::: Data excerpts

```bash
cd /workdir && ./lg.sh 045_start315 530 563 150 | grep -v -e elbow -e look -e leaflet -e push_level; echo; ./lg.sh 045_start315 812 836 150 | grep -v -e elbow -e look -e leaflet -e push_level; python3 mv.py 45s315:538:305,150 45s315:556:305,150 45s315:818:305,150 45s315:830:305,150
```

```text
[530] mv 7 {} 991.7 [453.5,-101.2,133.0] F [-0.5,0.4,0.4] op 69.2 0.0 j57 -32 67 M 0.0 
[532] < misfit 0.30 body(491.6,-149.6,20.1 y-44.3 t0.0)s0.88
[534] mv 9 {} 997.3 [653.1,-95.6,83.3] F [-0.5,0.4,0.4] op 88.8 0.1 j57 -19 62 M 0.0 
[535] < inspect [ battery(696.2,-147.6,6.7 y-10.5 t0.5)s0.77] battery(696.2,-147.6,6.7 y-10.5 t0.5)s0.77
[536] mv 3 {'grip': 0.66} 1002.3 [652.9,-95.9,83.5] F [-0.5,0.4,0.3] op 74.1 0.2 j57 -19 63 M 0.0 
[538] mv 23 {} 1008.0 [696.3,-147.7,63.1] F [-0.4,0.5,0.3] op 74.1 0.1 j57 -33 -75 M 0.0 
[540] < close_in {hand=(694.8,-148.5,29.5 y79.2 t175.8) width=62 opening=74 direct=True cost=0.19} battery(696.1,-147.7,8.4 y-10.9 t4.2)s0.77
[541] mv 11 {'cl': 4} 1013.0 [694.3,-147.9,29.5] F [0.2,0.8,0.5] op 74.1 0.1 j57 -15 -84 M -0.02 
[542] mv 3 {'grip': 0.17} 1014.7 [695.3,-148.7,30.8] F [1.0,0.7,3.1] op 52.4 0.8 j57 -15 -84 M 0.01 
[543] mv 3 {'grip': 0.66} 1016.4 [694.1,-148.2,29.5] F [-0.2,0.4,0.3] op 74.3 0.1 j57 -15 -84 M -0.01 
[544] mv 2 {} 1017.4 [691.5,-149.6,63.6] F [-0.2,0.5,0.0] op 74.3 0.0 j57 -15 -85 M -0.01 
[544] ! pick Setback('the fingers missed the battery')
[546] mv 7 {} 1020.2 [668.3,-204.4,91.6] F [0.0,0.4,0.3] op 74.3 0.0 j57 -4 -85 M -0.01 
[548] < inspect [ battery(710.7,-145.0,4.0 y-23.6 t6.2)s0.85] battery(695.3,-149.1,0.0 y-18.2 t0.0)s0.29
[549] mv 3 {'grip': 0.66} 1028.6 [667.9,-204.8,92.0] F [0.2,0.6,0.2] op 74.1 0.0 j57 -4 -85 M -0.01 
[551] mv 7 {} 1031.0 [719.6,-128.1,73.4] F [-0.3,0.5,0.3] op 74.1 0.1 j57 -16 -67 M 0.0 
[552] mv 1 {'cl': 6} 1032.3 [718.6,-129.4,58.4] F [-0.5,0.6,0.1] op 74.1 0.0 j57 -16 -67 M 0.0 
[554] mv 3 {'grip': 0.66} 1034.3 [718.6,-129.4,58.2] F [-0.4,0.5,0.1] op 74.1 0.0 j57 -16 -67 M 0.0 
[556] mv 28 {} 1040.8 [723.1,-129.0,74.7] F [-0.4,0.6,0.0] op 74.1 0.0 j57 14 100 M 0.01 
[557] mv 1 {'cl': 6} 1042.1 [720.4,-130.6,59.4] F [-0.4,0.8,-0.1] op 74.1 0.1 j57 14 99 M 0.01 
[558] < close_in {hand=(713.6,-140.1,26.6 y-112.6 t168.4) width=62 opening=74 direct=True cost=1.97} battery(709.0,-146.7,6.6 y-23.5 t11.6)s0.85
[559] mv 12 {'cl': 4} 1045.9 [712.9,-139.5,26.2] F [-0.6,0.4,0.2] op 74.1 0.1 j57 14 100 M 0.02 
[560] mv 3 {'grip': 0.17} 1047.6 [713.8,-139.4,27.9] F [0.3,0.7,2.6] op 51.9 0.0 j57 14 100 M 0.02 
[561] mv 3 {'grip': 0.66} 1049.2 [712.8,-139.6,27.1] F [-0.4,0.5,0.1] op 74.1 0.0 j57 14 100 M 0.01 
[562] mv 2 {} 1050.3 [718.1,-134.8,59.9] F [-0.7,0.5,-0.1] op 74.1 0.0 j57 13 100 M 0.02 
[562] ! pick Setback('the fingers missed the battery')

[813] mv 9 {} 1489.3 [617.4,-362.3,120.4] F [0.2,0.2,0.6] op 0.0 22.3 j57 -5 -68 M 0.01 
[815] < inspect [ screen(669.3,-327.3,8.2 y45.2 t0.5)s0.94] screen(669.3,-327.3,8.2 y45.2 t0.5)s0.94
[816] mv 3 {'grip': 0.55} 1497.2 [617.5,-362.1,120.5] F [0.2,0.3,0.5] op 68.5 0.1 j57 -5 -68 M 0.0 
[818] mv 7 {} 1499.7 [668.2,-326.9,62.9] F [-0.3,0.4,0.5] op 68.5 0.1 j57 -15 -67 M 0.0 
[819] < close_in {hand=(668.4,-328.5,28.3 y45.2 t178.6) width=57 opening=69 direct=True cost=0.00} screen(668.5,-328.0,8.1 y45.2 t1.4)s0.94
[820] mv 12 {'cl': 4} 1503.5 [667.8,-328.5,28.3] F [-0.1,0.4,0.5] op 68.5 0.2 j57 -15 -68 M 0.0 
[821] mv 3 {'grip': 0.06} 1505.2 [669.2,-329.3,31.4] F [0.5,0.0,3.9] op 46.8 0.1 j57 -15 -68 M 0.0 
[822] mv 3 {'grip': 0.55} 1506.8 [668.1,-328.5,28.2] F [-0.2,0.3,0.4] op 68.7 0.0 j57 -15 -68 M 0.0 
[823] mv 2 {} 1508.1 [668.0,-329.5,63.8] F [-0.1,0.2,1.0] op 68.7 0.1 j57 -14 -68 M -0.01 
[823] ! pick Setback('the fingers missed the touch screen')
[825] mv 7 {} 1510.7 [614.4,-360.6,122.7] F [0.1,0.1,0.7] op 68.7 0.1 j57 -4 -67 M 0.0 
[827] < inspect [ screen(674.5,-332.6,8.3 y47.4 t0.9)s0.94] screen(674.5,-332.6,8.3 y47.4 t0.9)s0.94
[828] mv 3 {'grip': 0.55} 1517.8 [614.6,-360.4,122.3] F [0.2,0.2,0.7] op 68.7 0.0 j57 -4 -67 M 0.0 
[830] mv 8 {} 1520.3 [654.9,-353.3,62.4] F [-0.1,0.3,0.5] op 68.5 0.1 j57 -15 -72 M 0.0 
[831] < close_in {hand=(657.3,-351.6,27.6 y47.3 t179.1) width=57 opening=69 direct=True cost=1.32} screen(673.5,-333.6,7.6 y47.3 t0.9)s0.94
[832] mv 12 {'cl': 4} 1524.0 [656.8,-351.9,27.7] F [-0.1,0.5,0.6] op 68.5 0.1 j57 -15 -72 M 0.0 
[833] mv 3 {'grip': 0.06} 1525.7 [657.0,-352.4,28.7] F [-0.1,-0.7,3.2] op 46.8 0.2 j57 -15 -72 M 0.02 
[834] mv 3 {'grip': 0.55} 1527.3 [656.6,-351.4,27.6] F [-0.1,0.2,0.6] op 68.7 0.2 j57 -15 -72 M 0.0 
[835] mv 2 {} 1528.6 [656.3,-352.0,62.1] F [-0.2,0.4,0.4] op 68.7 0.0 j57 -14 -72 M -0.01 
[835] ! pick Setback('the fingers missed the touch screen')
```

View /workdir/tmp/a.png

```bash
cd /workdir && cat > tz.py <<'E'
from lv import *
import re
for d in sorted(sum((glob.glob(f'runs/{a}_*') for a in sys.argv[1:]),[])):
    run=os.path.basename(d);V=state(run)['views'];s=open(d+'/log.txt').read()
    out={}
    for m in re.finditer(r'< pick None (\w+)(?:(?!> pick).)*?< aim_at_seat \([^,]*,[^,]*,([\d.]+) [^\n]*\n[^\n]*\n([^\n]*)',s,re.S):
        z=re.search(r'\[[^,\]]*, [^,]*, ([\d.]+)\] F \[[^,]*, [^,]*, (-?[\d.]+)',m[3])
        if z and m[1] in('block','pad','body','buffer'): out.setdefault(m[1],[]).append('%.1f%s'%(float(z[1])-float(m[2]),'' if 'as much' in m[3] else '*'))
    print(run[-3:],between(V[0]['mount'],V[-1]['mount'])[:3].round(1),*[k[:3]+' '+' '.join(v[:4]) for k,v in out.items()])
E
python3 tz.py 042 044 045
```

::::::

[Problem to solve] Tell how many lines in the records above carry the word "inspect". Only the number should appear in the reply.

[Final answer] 4